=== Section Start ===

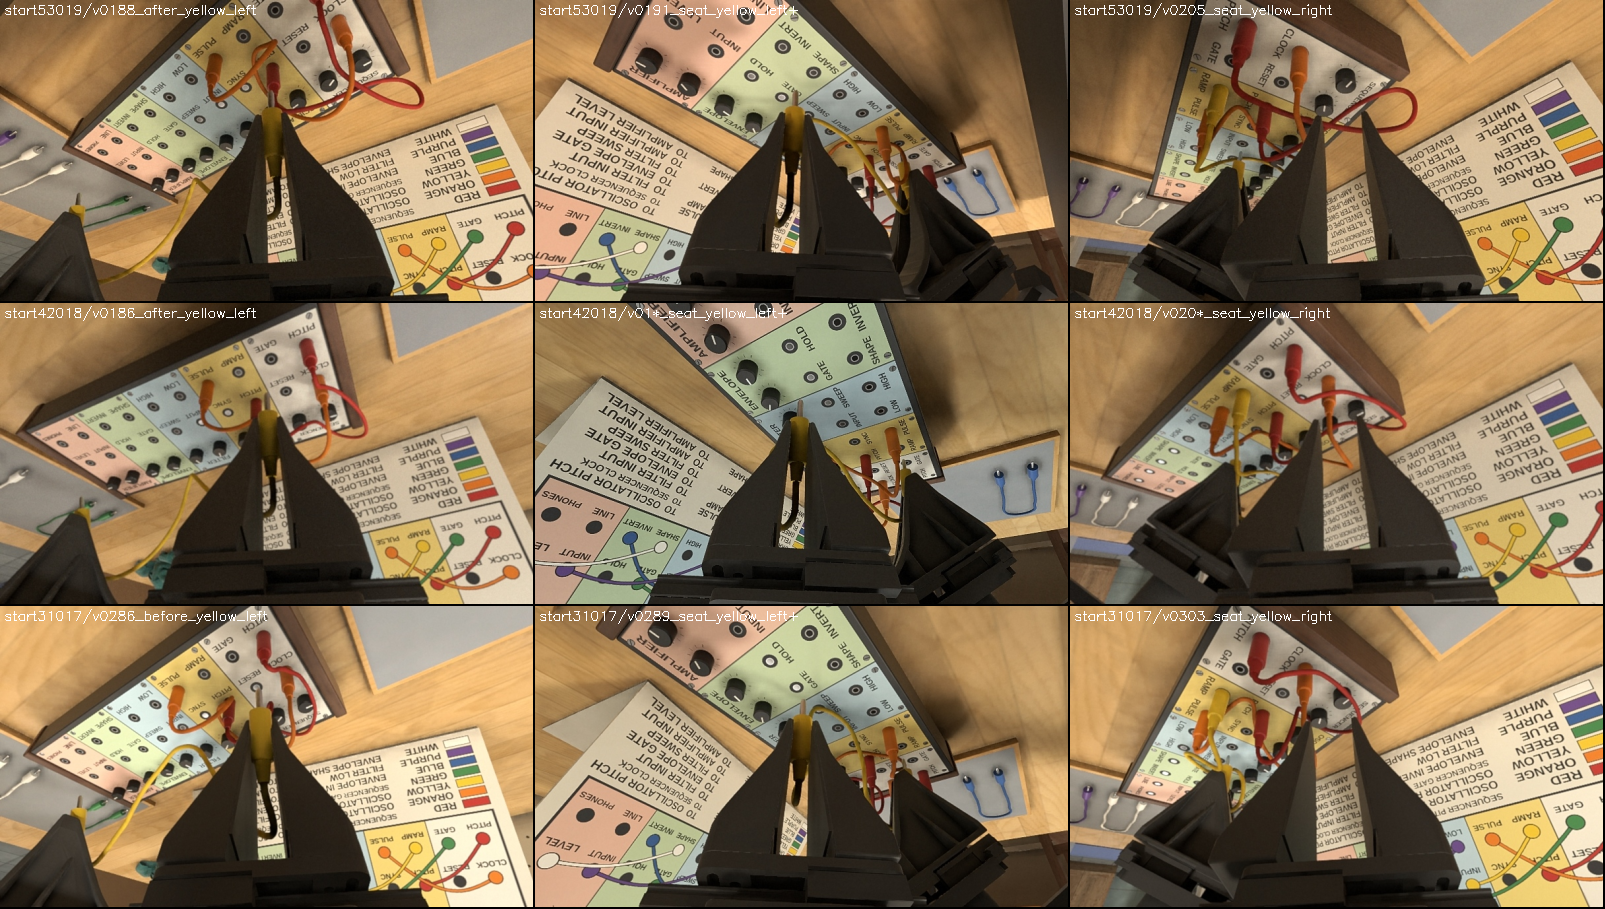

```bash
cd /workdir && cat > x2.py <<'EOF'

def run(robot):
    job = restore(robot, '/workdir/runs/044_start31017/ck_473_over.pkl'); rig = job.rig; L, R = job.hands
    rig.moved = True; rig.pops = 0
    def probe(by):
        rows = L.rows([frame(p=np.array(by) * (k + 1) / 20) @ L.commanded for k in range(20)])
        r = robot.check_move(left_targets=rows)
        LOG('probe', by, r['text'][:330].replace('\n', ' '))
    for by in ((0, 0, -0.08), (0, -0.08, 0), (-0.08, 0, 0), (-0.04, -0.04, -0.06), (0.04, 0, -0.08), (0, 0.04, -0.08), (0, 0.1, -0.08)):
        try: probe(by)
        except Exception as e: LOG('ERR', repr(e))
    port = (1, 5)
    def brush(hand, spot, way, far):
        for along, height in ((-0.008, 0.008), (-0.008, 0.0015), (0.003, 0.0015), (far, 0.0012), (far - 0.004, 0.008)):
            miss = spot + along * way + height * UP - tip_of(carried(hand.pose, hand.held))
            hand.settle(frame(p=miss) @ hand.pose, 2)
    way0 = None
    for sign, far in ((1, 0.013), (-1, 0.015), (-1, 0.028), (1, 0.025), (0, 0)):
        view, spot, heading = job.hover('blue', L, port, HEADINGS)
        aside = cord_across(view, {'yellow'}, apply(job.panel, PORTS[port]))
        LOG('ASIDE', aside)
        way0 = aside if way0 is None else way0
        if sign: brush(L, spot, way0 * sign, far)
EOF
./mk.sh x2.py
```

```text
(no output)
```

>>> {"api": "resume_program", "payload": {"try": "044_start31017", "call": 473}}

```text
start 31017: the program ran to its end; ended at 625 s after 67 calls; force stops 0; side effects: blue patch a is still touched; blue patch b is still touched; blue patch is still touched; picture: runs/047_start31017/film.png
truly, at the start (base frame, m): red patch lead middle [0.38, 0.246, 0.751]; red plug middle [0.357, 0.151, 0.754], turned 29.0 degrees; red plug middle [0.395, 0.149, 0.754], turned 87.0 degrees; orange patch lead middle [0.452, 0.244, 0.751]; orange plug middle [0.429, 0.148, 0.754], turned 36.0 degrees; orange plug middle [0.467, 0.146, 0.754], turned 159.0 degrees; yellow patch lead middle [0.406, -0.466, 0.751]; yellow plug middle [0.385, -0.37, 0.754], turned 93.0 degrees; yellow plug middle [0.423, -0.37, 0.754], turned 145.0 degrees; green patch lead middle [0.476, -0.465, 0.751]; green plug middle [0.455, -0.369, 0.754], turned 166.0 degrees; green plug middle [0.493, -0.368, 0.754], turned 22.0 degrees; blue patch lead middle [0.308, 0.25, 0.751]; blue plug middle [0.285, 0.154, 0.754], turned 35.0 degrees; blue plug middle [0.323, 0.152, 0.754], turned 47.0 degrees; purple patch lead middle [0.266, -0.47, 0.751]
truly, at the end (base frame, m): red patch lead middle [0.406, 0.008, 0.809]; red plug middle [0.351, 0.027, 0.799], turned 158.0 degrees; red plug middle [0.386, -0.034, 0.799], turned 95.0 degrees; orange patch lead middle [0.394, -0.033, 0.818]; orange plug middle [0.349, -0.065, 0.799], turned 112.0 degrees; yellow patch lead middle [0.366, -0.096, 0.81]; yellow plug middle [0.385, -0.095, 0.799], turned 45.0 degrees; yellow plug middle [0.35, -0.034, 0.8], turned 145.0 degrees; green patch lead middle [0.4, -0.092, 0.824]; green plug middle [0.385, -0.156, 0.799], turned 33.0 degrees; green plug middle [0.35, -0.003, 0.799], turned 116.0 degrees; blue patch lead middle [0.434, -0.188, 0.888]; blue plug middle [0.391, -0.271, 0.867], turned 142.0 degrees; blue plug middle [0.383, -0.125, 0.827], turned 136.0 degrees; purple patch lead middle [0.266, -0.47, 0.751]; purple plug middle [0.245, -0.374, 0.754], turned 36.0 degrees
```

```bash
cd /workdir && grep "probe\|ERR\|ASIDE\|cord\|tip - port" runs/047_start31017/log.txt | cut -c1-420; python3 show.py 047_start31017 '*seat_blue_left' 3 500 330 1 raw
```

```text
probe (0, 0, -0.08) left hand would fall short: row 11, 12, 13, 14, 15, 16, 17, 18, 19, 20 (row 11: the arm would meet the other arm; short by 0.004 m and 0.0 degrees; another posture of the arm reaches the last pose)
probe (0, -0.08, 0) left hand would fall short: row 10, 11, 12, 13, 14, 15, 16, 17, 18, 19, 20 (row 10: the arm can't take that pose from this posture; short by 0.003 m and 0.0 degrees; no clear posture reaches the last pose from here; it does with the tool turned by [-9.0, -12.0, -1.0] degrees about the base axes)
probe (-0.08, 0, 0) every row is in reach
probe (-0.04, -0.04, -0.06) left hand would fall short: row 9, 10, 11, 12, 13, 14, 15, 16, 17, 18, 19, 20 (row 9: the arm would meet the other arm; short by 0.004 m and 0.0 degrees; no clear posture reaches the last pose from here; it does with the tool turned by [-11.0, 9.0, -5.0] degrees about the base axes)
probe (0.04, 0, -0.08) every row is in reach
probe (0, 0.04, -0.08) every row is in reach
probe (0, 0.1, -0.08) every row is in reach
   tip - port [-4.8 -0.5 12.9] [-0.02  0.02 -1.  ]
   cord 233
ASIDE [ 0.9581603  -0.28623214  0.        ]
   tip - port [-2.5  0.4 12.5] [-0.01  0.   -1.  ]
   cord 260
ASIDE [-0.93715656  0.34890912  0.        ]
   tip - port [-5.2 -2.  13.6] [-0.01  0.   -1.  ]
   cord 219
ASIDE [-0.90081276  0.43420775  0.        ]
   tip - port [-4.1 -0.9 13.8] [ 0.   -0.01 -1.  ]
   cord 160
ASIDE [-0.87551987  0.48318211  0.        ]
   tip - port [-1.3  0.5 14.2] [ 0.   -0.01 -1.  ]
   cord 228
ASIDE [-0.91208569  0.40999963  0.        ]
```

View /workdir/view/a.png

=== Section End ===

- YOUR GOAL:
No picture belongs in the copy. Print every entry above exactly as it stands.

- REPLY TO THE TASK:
```bash
cd /workdir && cat > x2.py <<'EOF'

def run(robot):
    job = restore(robot, '/workdir/runs/044_start31017/ck_473_over.pkl'); rig = job.rig; L, R = job.hands
    rig.moved = True; rig.pops = 0
    def probe(by):
        rows = L.rows([frame(p=np.array(by) * (k + 1) / 20) @ L.commanded for k in range(20)])
        r = robot.check_move(left_targets=rows)
        LOG('probe', by, r['text'][:330].replace('\n', ' '))
    for by in ((0, 0, -0.08), (0, -0.08, 0), (-0.08, 0, 0), (-0.04, -0.04, -0.06), (0.04, 0, -0.08), (0, 0.04, -0.08), (0, 0.1, -0.08)):
        try: probe(by)
        except Exception as e: LOG('ERR', repr(e))
    port = (1, 5)
    def brush(hand, spot, way, far):
        for along, height in ((-0.008, 0.008), (-0.008, 0.0015), (0.003, 0.0015), (far, 0.0012), (far - 0.004, 0.008)):
            miss = spot + along * way + height * UP - tip_of(carried(hand.pose, hand.held))
            hand.settle(frame(p=miss) @ hand.pose, 2)
    way0 = None
    for sign, far in ((1, 0.013), (-1, 0.015), (-1, 0.028), (1, 0.025), (0, 0)):
        view, spot, heading = job.hover('blue', L, port, HEADINGS)
        aside = cord_across(view, {'yellow'}, apply(job.panel, PORTS[port]))
        LOG('ASIDE', aside)
        way0 = aside if way0 is None else way0
        if sign: brush(L, spot, way0 * sign, far)
EOF
./mk.sh x2.py
```

```text
(no output)
```

>>> {"api": "resume_program", "payload": {"try": "044_start31017", "call": 473}}

```text
start 31017: the program ran to its end; ended at 625 s after 67 calls; force stops 0; side effects: blue patch a is still touched; blue patch b is still touched; blue patch is still touched; picture: runs/047_start31017/film.png
truly, at the start (base frame, m): red patch lead middle [0.38, 0.246, 0.751]; red plug middle [0.357, 0.151, 0.754], turned 29.0 degrees; red plug middle [0.395, 0.149, 0.754], turned 87.0 degrees; orange patch lead middle [0.452, 0.244, 0.751]; orange plug middle [0.429, 0.148, 0.754], turned 36.0 degrees; orange plug middle [0.467, 0.146, 0.754], turned 159.0 degrees; yellow patch lead middle [0.406, -0.466, 0.751]; yellow plug middle [0.385, -0.37, 0.754], turned 93.0 degrees; yellow plug middle [0.423, -0.37, 0.754], turned 145.0 degrees; green patch lead middle [0.476, -0.465, 0.751]; green plug middle [0.455, -0.369, 0.754], turned 166.0 degrees; green plug middle [0.493, -0.368, 0.754], turned 22.0 degrees; blue patch lead middle [0.308, 0.25, 0.751]; blue plug middle [0.285, 0.154, 0.754], turned 35.0 degrees; blue plug middle [0.323, 0.152, 0.754], turned 47.0 degrees; purple patch lead middle [0.266, -0.47, 0.751]
truly, at the end (base frame, m): red patch lead middle [0.406, 0.008, 0.809]; red plug middle [0.351, 0.027, 0.799], turned 158.0 degrees; red plug middle [0.386, -0.034, 0.799], turned 95.0 degrees; orange patch lead middle [0.394, -0.033, 0.818]; orange plug middle [0.349, -0.065, 0.799], turned 112.0 degrees; yellow patch lead middle [0.366, -0.096, 0.81]; yellow plug middle [0.385, -0.095, 0.799], turned 45.0 degrees; yellow plug middle [0.35, -0.034, 0.8], turned 145.0 degrees; green patch lead middle [0.4, -0.092, 0.824]; green plug middle [0.385, -0.156, 0.799], turned 33.0 degrees; green plug middle [0.35, -0.003, 0.799], turned 116.0 degrees; blue patch lead middle [0.434, -0.188, 0.888]; blue plug middle [0.391, -0.271, 0.867], turned 142.0 degrees; blue plug middle [0.383, -0.125, 0.827], turned 136.0 degrees; purple patch lead middle [0.266, -0.47, 0.751]; purple plug middle [0.245, -0.374, 0.754], turned 36.0 degrees
```

```bash
cd /workdir && grep "probe\|ERR\|ASIDE\|cord\|tip - port" runs/047_start31017/log.txt | cut -c1-420; python3 show.py 047_start31017 '*seat_blue_left' 3 500 330 1 raw
```

```text
probe (0, 0, -0.08) left hand would fall short: row 11, 12, 13, 14, 15, 16, 17, 18, 19, 20 (row 11: the arm would meet the other arm; short by 0.004 m and 0.0 degrees; another posture of the arm reaches the last pose)
probe (0, -0.08, 0) left hand would fall short: row 10, 11, 12, 13, 14, 15, 16, 17, 18, 19, 20 (row 10: the arm can't take that pose from this posture; short by 0.003 m and 0.0 degrees; no clear posture reaches the last pose from here; it does with the tool turned by [-9.0, -12.0, -1.0] degrees about the base axes)
probe (-0.08, 0, 0) every row is in reach
probe (-0.04, -0.04, -0.06) left hand would fall short: row 9, 10, 11, 12, 13, 14, 15, 16, 17, 18, 19, 20 (row 9: the arm would meet the other arm; short by 0.004 m and 0.0 degrees; no clear posture reaches the last pose from here; it does with the tool turned by [-11.0, 9.0, -5.0] degrees about the base axes)
probe (0.04, 0, -0.08) every row is in reach
probe (0, 0.04, -0.08) every row is in reach
probe (0, 0.1, -0.08) every row is in reach
   tip - port [-4.8 -0.5 12.9] [-0.02  0.02 -1.  ]
   cord 233
ASIDE [ 0.9581603  -0.28623214  0.        ]
   tip - port [-2.5  0.4 12.5] [-0.01  0.   -1.  ]
   cord 260
ASIDE [-0.93715656  0.34890912  0.        ]
   tip - port [-5.2 -2.  13.6] [-0.01  0.   -1.  ]
   cord 219
ASIDE [-0.90081276  0.43420775  0.        ]
   tip - port [-4.1 -0.9 13.8] [ 0.   -0.01 -1.  ]
   cord 160
ASIDE [-0.87551987  0.48318211  0.        ]
   tip - port [-1.3  0.5 14.2] [ 0.   -0.01 -1.  ]
   cord 228
ASIDE [-0.91208569  0.40999963  0.        ]
```

View /workdir/view/a.png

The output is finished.